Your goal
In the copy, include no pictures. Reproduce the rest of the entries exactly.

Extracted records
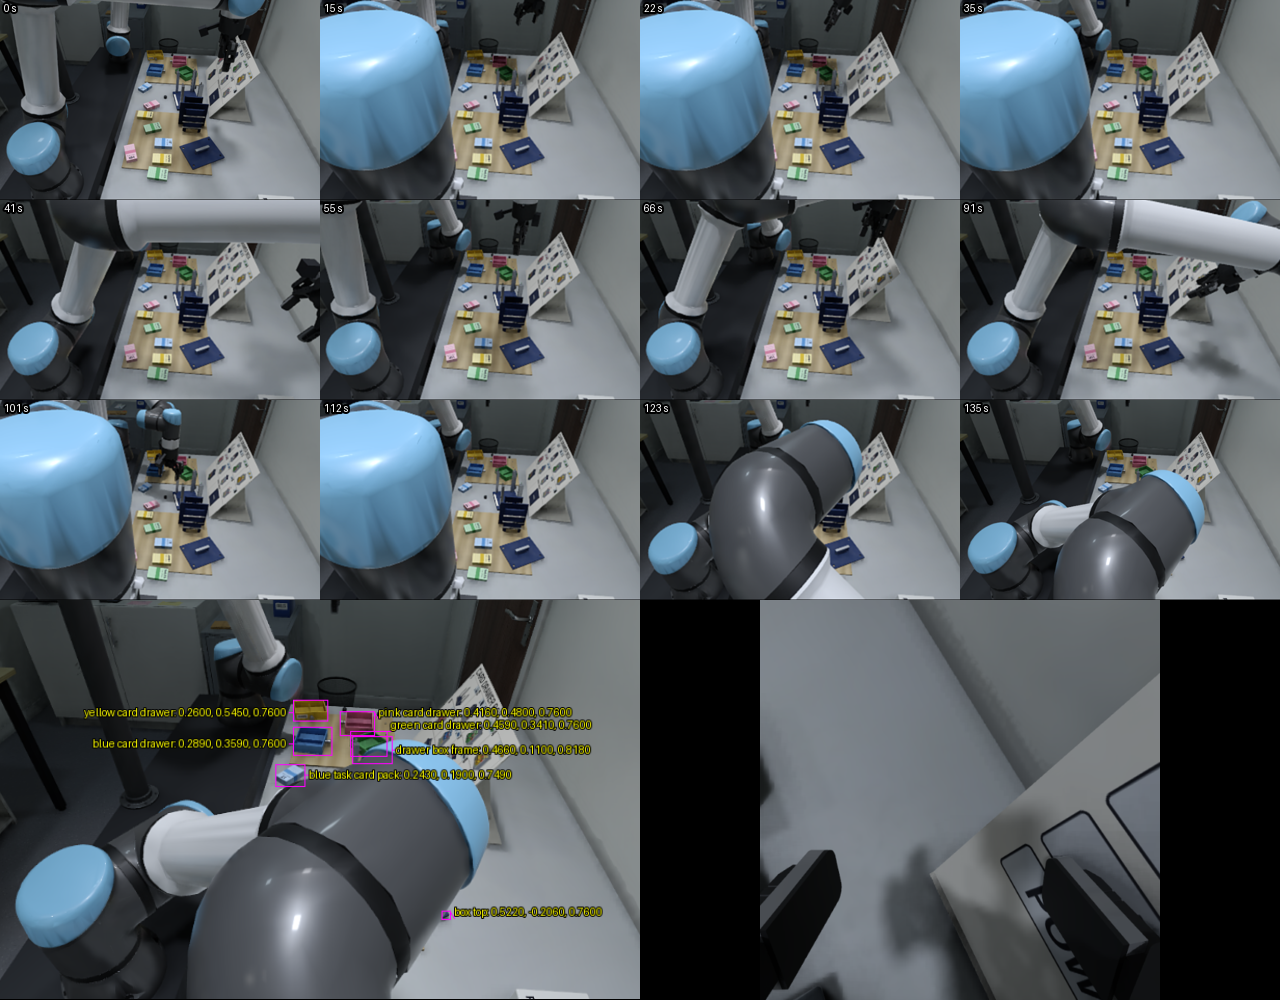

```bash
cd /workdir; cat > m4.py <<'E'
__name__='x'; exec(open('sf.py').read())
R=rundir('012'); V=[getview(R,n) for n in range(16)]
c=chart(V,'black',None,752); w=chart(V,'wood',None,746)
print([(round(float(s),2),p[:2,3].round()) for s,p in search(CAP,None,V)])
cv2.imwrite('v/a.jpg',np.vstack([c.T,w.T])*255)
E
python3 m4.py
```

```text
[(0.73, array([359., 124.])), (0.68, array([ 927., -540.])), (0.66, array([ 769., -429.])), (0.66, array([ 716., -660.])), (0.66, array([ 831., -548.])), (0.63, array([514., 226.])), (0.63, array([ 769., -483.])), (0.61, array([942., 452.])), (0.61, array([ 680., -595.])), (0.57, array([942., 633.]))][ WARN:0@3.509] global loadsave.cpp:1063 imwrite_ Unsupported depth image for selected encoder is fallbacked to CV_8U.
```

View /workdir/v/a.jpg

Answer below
```bash
cd /workdir; cat > m4.py <<'E'
__name__='x'; exec(open('sf.py').read())
R=rundir('012'); V=[getview(R,n) for n in range(16)]
c=chart(V,'black',None,752); w=chart(V,'wood',None,746)
print([(round(float(s),2),p[:2,3].round()) for s,p in search(CAP,None,V)])
cv2.imwrite('v/a.jpg',np.vstack([c.T,w.T])*255)
E
python3 m4.py
```

```text
[(0.73, array([359., 124.])), (0.68, array([ 927., -540.])), (0.66, array([ 769., -429.])), (0.66, array([ 716., -660.])), (0.66, array([ 831., -548.])), (0.63, array([514., 226.])), (0.63, array([ 769., -483.])), (0.61, array([942., 452.])), (0.61, array([ 680., -595.])), (0.57, array([942., 633.]))][ WARN:0@3.509] global loadsave.cpp:1063 imwrite_ Unsupported depth image for selected encoder is fallbacked to CV_8U.
```

View /workdir/v/a.jpg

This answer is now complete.